You have a car that pulls slightly to the left; so you steer a little to the right to correct. Sure, we'd all like a car that steers straight. But it pulls to the left, what you gonna do?

{I know the previous comment was probably some robotic troll, and I should ignore it. But that lame justification for racism gets my dander up.}

replies(2): >>22980286 #>>22980851 #
4. frog_squid ◴[] No.22980286{3}[source]
If I were to go along with your metaphor I would say what affirmative action is doing is starting with a a car that pulls slightly to the left. Then, instead of taking the car to the mechanic and having the root issue fixed, laws are passed so all roads are rebuilt to consistently meander slightly left so the car can still drive down the road while hitting the gas and not have to course correct the steering wheel to stay on the road.
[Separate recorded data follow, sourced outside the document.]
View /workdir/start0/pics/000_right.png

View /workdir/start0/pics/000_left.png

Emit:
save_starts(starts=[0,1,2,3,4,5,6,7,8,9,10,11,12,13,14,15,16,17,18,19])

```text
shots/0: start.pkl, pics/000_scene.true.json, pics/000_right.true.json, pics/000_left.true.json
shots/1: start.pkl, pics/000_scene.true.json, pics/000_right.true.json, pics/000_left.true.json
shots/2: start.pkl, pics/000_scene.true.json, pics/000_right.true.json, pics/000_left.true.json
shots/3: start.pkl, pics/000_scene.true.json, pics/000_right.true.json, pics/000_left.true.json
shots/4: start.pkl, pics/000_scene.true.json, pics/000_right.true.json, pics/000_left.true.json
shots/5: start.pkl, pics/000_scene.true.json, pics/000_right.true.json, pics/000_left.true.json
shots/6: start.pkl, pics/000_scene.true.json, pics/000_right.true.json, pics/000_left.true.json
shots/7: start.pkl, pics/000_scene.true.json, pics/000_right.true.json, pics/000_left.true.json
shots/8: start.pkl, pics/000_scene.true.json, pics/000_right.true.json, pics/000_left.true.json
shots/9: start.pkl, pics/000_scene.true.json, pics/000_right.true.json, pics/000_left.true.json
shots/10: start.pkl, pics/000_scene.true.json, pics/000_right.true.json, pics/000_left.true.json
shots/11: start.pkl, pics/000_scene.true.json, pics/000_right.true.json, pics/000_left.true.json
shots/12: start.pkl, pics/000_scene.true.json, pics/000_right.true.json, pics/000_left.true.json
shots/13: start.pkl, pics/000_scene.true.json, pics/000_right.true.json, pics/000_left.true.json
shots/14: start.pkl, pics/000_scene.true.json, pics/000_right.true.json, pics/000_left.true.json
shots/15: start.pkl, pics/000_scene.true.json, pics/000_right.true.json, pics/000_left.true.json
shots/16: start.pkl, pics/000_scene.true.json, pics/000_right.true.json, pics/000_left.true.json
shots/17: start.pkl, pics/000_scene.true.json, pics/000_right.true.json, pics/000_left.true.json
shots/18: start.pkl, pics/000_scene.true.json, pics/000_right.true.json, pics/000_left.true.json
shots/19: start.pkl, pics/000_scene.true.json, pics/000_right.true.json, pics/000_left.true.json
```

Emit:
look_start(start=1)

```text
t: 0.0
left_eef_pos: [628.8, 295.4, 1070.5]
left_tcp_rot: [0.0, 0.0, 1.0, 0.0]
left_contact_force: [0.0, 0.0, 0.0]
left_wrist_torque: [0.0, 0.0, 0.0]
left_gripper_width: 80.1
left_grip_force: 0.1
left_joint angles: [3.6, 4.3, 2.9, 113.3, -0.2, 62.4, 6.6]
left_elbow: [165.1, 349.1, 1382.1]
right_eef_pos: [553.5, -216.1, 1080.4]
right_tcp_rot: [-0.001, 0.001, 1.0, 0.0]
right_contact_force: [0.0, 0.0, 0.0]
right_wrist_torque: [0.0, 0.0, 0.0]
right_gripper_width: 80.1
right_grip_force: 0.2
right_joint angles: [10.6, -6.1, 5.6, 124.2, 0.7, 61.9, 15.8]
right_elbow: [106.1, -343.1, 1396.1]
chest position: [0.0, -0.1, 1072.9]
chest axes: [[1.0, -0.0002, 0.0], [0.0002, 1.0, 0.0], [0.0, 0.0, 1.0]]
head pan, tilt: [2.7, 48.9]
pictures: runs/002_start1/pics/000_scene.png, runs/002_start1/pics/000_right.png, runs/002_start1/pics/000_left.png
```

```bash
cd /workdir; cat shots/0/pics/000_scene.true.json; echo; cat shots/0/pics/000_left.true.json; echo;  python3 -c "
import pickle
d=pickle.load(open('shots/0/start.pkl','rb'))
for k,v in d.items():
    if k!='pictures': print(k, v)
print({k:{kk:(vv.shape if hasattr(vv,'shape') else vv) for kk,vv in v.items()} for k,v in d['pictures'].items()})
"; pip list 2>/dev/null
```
I.e. it's the wrong solution for the problem, is absurd and makes things worse.

replies(1): >>22986579 #
5. zarkov99 ◴[] No.22980851{3}[source]
No, it only seems obvious if you assume that all racial groups should have outcomes that exactly mirror their demographics with racism being the only possible explanation as to why this has never been the case anywhere for anything. The solution is just as imbecilic as the diagnosis: we will solve bad racism through good racism until we get exactly the proportions we find equitable. Meanwhile we teach kids that the color of their skins is more important than the content of their brains when it comes to getting the education they want. What could go wrong?
replies(1): >>22986605 #
6. JoeAltmaier ◴[] No.22986579{4}[source]
You got the solution? No? Then we just gonna head off into the weeds, like we have for 100 years? Yeah that'd suit many folks just fine. The folks on top, who see any attempt at fairness as 'oppression'.
7. JoeAltmaier ◴[] No.22986605{4}[source]
Strawman. Helping balance the scales isn't insisting all outcomes are exactly anything. Just that they aren't horribly unbalanced.

To the one on top, fairness seems to be oppression. Clearly, that is happening here.